Most students can learn a simple song by rote in about thirty
minutes. They can generally learn to play a song from reading music by the second month. However, to reach one's potential as a violinist takes a few years, depending on the talent and practice habits of the individual. Violin playing is a big world. There is much information to learn and much to master physically as there are many things going on beneath the surface.  We hear beautiful music but the violinist is actually executing many actions and thought processes at once. For example, when reading and playing a piece of music, the violinist is carrying out the following mental and physical processes:

  1. Playing the correct notes including correct string and finger
  2. Playing the notes in tune. This includes position (how high up on the instrument to place the left hand) and interval (whether fingers are placed touching or apart).
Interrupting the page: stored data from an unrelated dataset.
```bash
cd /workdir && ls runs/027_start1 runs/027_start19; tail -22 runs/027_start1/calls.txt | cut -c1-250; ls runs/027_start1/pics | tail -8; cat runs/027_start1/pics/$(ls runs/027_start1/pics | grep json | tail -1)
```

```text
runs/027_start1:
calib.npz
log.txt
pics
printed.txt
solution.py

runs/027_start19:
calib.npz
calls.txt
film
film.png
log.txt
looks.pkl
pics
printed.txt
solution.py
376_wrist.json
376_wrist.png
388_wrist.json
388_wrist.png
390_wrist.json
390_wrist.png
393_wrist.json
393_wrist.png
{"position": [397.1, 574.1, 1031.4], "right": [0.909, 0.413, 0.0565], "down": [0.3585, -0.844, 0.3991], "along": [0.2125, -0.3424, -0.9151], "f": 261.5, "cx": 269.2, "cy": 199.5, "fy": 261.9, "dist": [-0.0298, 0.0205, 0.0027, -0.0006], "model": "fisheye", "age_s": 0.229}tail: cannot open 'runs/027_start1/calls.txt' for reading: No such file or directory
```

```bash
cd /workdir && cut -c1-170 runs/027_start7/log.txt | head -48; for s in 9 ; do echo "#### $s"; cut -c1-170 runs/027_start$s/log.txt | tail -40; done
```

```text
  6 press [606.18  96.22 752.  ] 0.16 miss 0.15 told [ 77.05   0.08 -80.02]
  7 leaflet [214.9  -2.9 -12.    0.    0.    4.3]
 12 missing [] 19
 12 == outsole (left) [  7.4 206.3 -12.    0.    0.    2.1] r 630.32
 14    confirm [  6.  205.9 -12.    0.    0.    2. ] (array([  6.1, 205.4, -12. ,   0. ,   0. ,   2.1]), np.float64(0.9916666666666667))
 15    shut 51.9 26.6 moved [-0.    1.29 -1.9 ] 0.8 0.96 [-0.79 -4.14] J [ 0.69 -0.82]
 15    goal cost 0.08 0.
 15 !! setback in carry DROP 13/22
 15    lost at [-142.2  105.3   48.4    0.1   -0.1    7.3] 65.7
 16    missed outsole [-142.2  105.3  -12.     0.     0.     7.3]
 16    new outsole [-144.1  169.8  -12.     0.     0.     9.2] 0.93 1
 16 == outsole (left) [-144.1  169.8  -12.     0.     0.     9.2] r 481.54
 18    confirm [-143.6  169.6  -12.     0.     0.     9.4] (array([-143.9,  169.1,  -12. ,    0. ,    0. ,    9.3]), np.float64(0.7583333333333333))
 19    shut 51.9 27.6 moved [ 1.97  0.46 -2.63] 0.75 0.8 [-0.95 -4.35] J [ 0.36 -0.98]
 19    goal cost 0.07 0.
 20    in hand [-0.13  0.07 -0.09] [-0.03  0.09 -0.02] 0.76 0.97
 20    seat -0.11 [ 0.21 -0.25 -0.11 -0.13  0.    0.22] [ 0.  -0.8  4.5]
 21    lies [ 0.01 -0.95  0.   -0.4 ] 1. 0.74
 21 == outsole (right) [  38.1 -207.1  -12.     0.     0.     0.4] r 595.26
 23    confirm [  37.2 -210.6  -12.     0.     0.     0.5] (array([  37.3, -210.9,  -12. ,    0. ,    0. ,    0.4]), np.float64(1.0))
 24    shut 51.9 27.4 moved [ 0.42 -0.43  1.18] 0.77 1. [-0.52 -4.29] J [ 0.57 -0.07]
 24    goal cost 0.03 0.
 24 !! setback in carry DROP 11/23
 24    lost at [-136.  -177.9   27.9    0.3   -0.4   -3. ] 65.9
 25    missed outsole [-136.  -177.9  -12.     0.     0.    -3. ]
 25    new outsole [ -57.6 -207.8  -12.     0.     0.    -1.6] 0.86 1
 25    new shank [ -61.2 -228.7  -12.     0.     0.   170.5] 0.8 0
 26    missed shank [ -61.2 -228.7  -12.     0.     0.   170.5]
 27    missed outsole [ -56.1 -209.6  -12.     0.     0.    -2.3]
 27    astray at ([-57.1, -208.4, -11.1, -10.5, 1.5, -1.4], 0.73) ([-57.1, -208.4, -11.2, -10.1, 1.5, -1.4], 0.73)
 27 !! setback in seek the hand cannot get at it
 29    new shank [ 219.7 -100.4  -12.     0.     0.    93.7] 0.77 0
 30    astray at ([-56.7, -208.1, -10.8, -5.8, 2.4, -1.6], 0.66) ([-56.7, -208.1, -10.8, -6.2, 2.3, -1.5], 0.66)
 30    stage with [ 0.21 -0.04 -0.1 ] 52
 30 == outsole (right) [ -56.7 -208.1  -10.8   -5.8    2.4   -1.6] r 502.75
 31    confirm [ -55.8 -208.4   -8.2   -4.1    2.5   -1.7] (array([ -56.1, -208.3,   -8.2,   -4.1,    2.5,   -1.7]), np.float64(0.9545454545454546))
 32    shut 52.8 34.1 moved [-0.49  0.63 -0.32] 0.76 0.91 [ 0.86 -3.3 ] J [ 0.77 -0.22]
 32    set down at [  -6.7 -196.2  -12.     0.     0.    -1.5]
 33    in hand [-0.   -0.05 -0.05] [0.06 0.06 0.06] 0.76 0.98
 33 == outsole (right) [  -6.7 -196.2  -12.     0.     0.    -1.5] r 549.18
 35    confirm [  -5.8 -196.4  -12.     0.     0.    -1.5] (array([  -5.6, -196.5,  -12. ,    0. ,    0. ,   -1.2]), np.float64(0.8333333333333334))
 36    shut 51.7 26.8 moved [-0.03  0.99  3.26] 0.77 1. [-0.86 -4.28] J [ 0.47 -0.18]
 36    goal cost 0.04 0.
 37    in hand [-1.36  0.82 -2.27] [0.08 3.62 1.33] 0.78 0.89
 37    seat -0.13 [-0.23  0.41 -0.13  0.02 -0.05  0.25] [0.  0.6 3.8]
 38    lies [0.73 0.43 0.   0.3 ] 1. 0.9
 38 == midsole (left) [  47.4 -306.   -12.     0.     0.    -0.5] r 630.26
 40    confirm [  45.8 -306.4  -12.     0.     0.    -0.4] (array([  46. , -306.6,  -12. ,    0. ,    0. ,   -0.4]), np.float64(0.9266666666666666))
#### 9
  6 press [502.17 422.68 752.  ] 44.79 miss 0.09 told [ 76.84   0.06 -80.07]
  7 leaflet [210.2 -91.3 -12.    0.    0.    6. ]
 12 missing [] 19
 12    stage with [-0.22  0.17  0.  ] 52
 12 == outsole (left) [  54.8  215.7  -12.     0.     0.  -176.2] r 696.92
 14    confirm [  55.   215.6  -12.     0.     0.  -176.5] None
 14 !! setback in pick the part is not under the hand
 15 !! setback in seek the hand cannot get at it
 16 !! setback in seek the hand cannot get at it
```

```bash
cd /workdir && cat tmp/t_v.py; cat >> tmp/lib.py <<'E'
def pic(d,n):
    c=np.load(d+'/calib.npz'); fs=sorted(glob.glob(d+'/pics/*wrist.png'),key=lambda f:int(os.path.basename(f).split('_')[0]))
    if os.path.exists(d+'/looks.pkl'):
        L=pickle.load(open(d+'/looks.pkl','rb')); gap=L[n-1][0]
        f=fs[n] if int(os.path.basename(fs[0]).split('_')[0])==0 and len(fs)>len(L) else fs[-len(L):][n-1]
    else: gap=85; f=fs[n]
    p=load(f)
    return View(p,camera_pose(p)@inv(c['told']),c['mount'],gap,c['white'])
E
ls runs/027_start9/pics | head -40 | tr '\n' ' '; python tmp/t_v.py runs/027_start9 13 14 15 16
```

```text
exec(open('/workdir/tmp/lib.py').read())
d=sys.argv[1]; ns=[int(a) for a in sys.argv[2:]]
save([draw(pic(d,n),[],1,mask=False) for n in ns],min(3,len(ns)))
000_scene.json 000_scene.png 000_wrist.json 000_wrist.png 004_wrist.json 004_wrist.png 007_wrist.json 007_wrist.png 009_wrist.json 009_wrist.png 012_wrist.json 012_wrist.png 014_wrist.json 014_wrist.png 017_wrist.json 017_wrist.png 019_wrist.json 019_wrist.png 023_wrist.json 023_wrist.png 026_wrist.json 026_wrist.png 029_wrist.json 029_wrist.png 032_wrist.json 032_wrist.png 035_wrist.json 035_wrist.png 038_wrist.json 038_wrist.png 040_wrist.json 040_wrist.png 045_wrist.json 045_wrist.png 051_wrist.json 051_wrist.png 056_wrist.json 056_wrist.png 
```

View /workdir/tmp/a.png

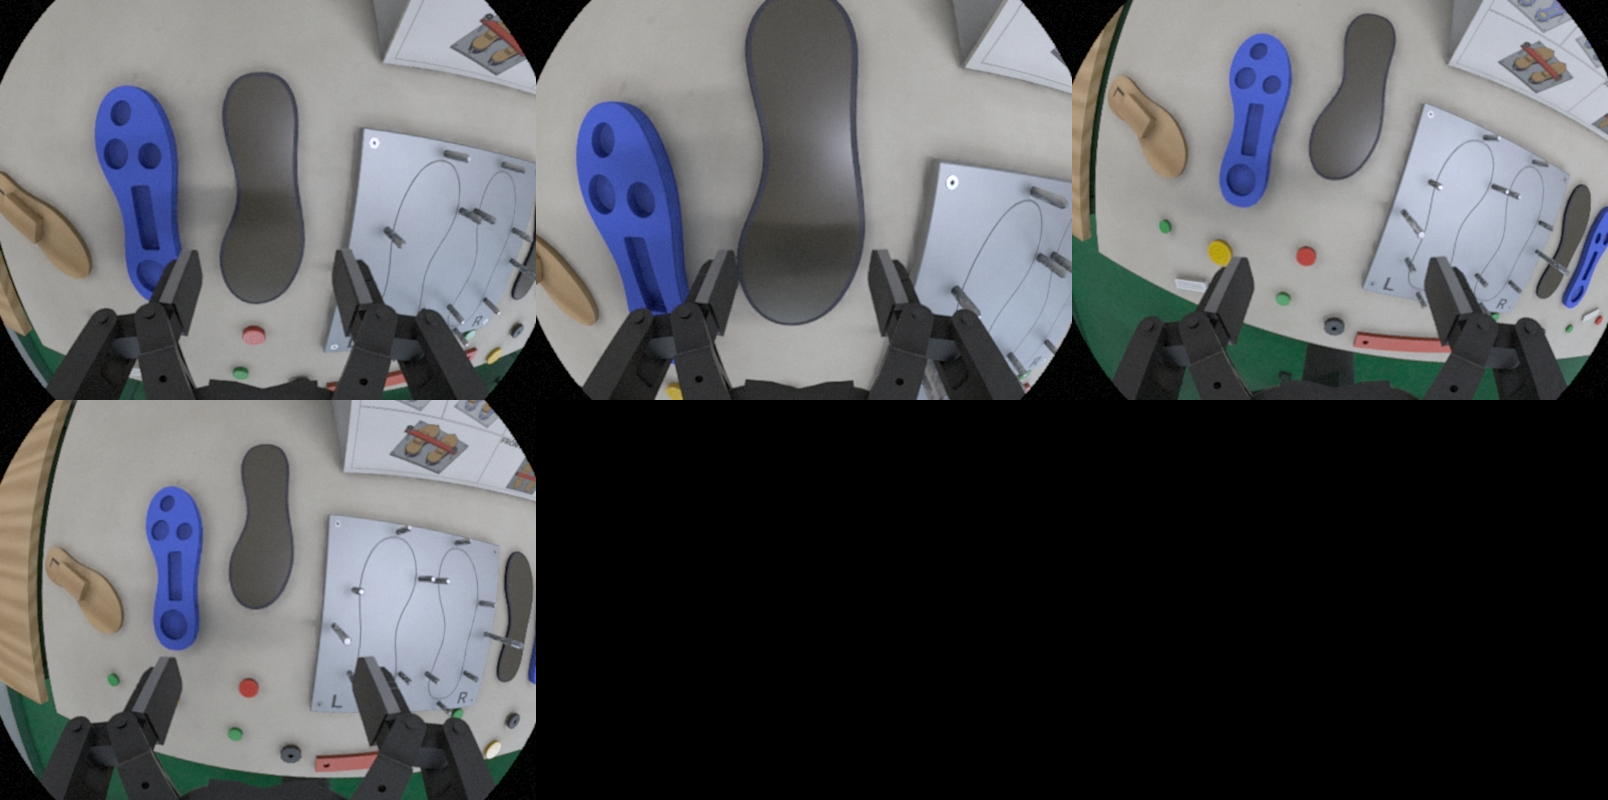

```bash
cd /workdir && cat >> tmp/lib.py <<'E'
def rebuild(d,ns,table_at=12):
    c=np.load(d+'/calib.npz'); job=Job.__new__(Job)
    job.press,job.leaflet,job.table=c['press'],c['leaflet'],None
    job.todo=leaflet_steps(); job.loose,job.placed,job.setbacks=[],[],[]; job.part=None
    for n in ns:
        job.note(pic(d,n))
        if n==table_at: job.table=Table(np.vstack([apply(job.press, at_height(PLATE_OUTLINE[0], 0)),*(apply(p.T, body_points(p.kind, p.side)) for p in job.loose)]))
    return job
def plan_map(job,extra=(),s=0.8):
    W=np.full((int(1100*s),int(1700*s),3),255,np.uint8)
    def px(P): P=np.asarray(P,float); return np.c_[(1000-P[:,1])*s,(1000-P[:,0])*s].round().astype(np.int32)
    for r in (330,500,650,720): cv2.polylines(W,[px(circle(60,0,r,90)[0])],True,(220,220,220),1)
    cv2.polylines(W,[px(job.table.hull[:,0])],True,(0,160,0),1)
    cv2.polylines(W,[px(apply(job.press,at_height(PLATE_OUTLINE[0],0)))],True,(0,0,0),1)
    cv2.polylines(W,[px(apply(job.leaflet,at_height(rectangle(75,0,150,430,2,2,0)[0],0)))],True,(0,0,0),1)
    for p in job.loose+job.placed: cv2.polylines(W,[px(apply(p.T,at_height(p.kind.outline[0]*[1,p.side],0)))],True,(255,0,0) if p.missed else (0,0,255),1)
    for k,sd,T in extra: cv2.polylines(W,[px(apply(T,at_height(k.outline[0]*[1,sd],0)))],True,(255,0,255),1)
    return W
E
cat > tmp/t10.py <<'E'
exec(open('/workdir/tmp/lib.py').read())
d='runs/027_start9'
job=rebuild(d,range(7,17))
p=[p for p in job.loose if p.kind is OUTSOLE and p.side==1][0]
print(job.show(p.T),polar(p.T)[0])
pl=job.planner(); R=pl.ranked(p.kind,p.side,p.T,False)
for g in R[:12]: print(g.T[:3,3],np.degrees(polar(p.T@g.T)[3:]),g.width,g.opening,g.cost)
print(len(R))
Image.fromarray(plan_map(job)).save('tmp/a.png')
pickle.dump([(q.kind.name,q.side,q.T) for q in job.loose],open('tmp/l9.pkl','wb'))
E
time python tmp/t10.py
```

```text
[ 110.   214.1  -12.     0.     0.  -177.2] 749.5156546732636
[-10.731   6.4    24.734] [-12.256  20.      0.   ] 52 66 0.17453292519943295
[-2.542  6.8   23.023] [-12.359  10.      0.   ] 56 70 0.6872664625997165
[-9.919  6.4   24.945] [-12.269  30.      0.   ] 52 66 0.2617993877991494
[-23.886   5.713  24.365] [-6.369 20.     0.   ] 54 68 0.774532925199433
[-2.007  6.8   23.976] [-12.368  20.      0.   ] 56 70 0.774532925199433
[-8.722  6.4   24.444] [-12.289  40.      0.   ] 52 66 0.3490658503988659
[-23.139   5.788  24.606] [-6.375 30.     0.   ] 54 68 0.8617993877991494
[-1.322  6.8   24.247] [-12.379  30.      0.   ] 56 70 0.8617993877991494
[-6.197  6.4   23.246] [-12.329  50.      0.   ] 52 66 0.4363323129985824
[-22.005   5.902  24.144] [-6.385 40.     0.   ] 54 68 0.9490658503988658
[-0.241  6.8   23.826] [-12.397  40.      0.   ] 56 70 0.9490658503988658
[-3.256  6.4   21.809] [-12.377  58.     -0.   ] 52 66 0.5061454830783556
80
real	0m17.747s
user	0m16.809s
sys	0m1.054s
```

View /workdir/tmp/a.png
  3. Playing the notes for the correct duration (rhythm)
  4. Playing the correct style; each composer is interpreted differently depending on what period of music history he lived. (I teach all styles/interpretation of music.)
  5. Correct volume of the music (Dynamics)
  6. Correct direction of the bow
  7. Correct pressure of the bow
  8. Correct bow speed
  9. Playing the note in context of the melody (the level of importance of that note in the musical phrase)
  10. Interacting with other musicians
  11. Being sensitive to the conductor (his/her role is to unify the orchestra in a common direction)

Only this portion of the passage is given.